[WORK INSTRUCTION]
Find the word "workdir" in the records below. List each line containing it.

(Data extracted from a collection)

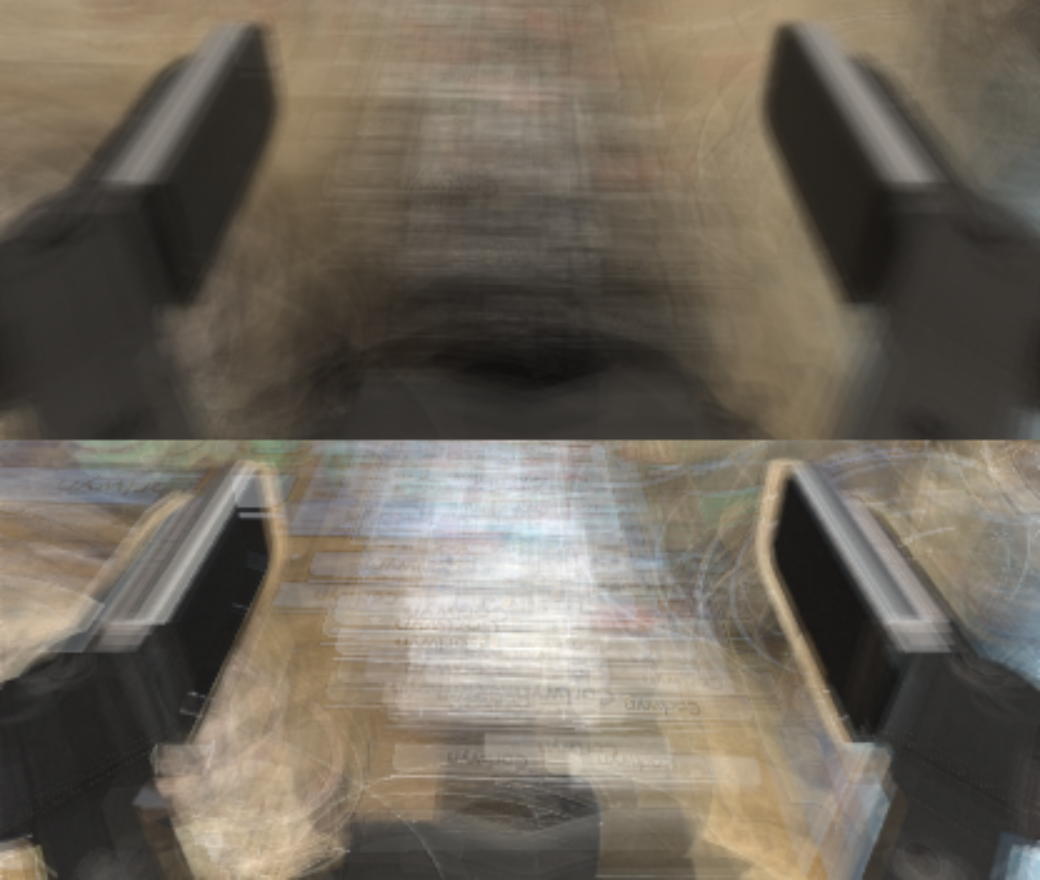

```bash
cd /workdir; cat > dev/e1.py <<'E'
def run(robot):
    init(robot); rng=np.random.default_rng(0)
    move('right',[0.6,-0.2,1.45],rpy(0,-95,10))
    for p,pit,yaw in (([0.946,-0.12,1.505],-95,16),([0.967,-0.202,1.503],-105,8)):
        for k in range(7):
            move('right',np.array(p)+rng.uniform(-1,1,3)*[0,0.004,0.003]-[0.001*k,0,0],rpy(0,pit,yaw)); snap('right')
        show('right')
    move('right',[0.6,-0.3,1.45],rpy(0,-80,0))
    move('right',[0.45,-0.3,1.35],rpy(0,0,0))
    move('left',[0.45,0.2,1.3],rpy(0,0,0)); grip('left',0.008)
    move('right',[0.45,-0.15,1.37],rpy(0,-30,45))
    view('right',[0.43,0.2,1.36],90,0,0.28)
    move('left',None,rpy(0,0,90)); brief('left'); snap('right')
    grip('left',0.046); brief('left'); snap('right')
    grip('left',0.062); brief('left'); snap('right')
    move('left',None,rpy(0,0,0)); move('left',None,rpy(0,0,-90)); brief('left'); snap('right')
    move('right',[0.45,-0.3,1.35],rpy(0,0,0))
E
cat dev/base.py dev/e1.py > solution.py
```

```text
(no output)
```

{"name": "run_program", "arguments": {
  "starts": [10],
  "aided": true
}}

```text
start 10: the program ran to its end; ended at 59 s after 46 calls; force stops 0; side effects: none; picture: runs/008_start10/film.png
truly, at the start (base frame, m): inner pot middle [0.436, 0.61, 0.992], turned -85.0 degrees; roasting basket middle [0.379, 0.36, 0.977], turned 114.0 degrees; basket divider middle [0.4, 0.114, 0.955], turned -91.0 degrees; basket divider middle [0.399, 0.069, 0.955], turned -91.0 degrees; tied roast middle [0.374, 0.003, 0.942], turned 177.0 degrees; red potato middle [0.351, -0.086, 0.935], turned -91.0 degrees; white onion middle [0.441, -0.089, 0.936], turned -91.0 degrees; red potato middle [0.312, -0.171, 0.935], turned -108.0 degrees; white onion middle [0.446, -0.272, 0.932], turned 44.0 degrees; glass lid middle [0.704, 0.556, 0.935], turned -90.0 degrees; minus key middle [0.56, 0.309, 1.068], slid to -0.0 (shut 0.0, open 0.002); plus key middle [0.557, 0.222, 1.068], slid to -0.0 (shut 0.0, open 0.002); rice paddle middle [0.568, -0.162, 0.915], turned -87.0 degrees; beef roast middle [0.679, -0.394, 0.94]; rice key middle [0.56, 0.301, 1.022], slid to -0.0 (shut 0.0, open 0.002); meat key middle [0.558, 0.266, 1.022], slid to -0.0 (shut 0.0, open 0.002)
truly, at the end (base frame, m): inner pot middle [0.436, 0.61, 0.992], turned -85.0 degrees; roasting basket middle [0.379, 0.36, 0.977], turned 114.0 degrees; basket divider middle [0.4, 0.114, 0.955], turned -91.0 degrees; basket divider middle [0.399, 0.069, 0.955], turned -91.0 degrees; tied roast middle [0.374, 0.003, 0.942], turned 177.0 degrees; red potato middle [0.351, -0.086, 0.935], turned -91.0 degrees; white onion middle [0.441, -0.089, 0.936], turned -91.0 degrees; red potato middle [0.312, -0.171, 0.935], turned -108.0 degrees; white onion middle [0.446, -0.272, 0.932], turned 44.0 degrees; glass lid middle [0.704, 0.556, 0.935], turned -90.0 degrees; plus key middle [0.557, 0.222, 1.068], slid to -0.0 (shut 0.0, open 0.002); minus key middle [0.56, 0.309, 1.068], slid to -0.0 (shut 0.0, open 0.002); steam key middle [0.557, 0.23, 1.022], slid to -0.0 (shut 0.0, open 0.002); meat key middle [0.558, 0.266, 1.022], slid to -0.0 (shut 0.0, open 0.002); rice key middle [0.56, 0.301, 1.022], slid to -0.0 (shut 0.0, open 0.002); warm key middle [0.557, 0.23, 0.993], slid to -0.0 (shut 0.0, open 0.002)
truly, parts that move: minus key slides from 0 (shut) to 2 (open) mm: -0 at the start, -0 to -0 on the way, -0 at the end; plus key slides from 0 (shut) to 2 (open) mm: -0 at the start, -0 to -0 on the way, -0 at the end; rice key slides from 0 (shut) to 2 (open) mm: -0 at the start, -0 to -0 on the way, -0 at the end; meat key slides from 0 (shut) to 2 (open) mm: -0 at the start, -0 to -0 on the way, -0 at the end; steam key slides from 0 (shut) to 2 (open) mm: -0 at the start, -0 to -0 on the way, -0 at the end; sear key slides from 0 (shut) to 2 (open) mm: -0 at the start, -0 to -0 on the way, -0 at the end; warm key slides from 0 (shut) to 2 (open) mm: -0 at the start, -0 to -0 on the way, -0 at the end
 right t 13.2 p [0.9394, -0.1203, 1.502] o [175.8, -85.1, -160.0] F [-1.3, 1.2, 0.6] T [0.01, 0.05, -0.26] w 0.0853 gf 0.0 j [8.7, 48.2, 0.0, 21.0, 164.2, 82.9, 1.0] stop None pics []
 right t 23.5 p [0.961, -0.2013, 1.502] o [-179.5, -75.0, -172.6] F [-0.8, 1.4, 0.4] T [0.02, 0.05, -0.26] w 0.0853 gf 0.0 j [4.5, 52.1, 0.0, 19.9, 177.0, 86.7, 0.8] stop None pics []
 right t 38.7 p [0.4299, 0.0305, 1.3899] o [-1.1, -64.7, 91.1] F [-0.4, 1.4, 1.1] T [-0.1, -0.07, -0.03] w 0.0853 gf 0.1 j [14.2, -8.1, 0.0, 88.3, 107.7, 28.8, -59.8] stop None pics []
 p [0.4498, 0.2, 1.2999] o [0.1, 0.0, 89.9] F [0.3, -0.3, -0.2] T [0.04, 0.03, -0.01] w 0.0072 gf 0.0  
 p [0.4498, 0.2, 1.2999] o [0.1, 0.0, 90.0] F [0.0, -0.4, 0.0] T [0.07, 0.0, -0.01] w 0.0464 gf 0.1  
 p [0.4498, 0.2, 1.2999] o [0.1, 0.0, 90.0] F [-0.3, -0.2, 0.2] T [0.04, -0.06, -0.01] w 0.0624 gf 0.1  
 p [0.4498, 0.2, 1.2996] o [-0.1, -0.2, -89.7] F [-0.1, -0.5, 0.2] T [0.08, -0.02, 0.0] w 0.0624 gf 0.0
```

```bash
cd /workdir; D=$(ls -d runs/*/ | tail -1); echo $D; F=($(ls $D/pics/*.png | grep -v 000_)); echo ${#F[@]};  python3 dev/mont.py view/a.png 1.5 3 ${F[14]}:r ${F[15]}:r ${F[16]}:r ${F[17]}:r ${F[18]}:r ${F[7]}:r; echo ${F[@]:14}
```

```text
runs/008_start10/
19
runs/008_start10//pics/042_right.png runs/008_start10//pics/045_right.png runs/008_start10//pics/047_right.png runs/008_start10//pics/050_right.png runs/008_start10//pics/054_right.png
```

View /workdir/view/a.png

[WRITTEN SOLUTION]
cd /workdir; cat > dev/e1.py <<'E'
cd /workdir; D=$(ls -d runs/*/ | tail -1); echo $D; F=($(ls $D/pics/*.png | grep -v 000_)); echo ${#F[@]};  python3 dev/mont.py view/a.png 1.5 3 ${F[14]}:r ${F[15]}:r ${F[16]}:r ${F[17]}:r ${F[18]}:r ${F[7]}:r; echo ${F[@]:14}
View /workdir/view/a.png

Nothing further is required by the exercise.